PyPI version Docker Image Version (latest by date)

Read the article about Auto Archiver on bellingcat.com.

Python tool to automatically archive social media posts, videos, and images from a Google Sheets, the console, and more. Uses different archivers depending on the platform, and can save content to local storage, S3 bucket (Digital Ocean Spaces, AWS, ...), and Google Drive. If using Google Sheets as the source for links, it will be updated with information about the archived content. It can be run manually or on an automated basis.

There are 3 ways to use the auto-archiver:

  1. (easiest installation) via docker
  2. (local python install) pip install auto-archiver
  3. (legacy/development) clone and manually install from repo (see legacy tutorial video)

But you always need a configuration/orchestration file, which is where you'll configure where/what/how to archive. Make sure you read orchestration.

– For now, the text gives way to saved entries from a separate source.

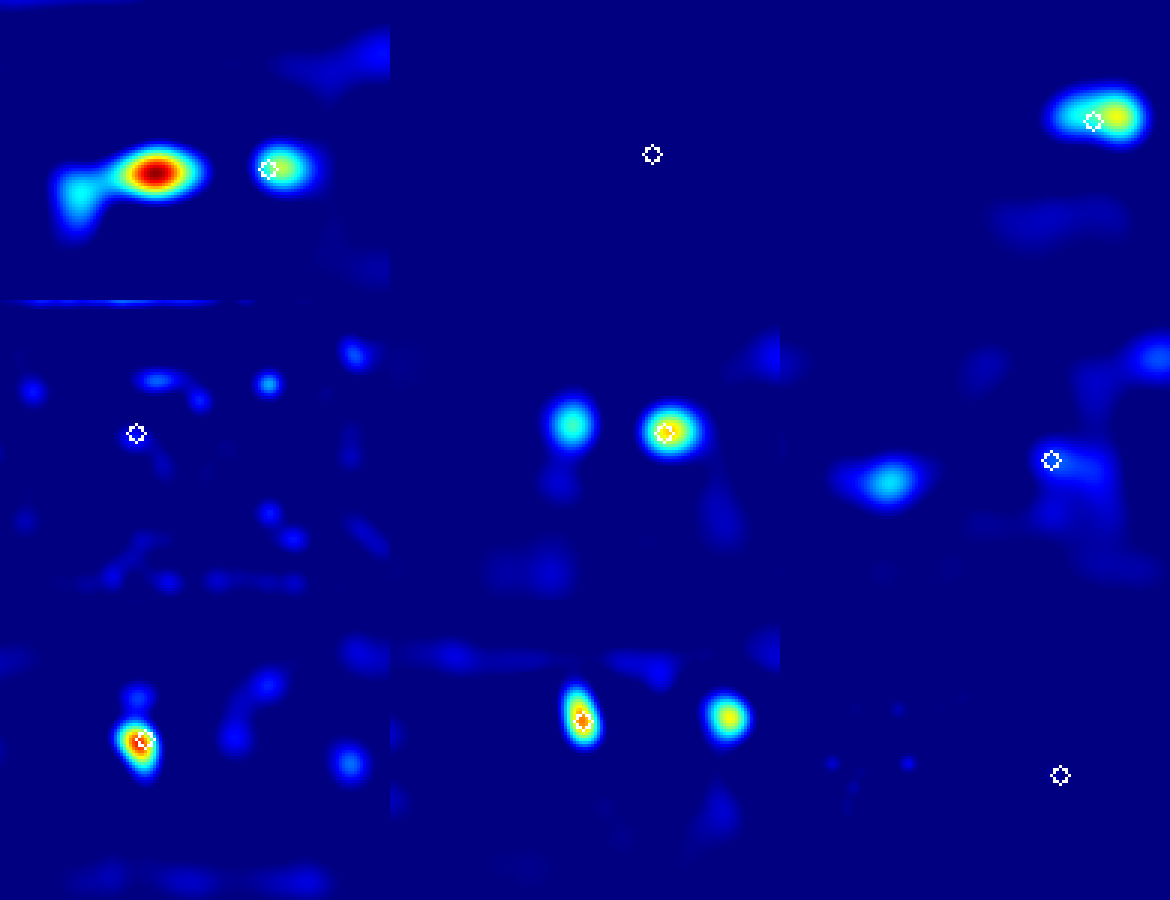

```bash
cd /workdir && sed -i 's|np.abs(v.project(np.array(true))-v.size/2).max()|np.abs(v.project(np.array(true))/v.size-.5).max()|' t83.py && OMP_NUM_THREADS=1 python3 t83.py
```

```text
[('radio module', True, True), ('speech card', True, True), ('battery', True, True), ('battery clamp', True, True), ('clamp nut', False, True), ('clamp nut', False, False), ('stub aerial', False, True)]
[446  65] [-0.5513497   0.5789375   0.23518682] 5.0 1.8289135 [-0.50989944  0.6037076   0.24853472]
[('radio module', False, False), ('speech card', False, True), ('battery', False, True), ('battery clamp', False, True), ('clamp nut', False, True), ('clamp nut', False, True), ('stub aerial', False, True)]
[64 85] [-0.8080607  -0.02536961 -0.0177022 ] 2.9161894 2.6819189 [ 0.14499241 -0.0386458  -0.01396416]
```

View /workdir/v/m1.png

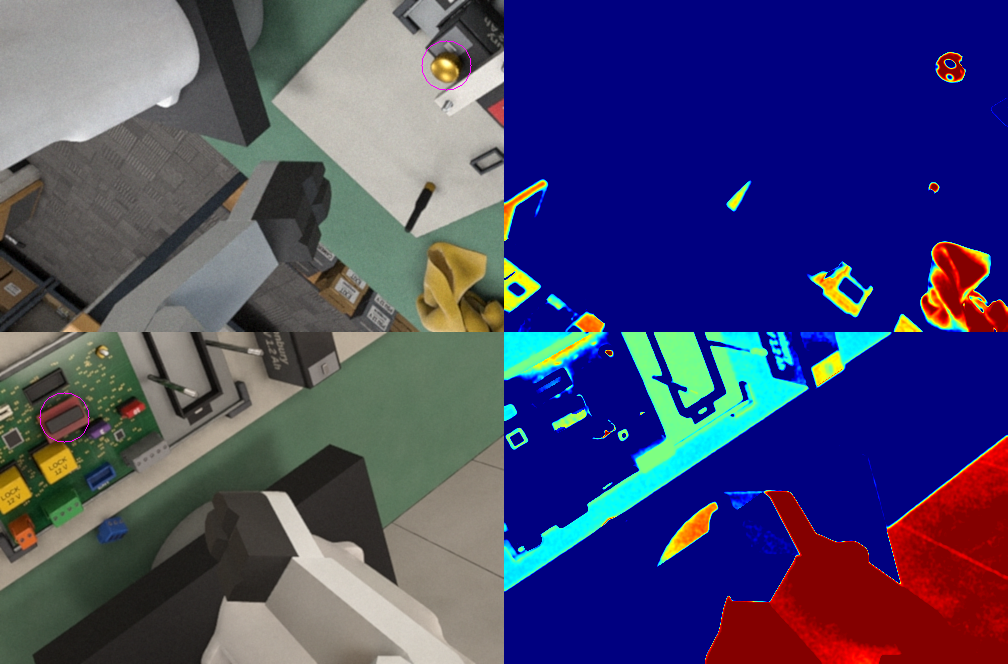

How to install and run the auto-archiver

Option 1 - docker

dockeri.co

Docker works like a virtual machine running inside your computer, it isolates everything and makes installation simple. Since it is an isolated environment when you need to pass it your orchestration file or get downloaded media out of docker you will need to connect folders on your machine with folders inside docker with the -v volume flag.

  1. install docker
  2. pull the auto-archiver docker image with docker pull bellingcat/auto-archiver
  3. run the docker image locally in a container: docker run --rm -v $PWD/secrets:/app/secrets -v $PWD/local_archive:/app/local_archive bellingcat/auto-archiver --config secrets/orchestration.yaml breaking this command down:
    1. docker run tells docker to start a new container (an instance of the image)
    2. --rm makes sure this container is removed after execution (less garbage locally)
    3. -v $PWD/secrets:/app/secrets - your secrets folder
      1. -v is a volume flag which means a folder that you have on your computer will be connected to a folder inside the docker container
      2. $PWD/secrets points to a secrets/ folder in your current working directory (where your console points to), we use this folder as a best practice to hold all the secrets/tokens/passwords/... you use
      3. /app/secrets points to the path the docker container where this image can be found
    4. -v $PWD/local_archive:/app/local_archive - (optional) if you use local_storage
      1. -v same as above, this is a volume instruction
      2. $PWD/local_archive is a folder local_archive/ in case you want to archive locally and have the files accessible outside docker
      3. /app/local_archive is a folder inside docker that you can reference in your orchestration.yml file

Option 2 - python package

Python package instructions
  1. make sure you have python 3.10 or higher installed
  2. install the package pip/pipenv/conda install auto-archiver
  3. test it's installed with auto-archiver --help
  4. run it with your orchestration file and pass any flags you want in the command line auto-archiver --config secrets/orchestration.yaml if your orchestration file is inside a secrets/, which we advise

You will also need ffmpeg, firefox and geckodriver, and optionally fonts-noto. Similar to the local installation.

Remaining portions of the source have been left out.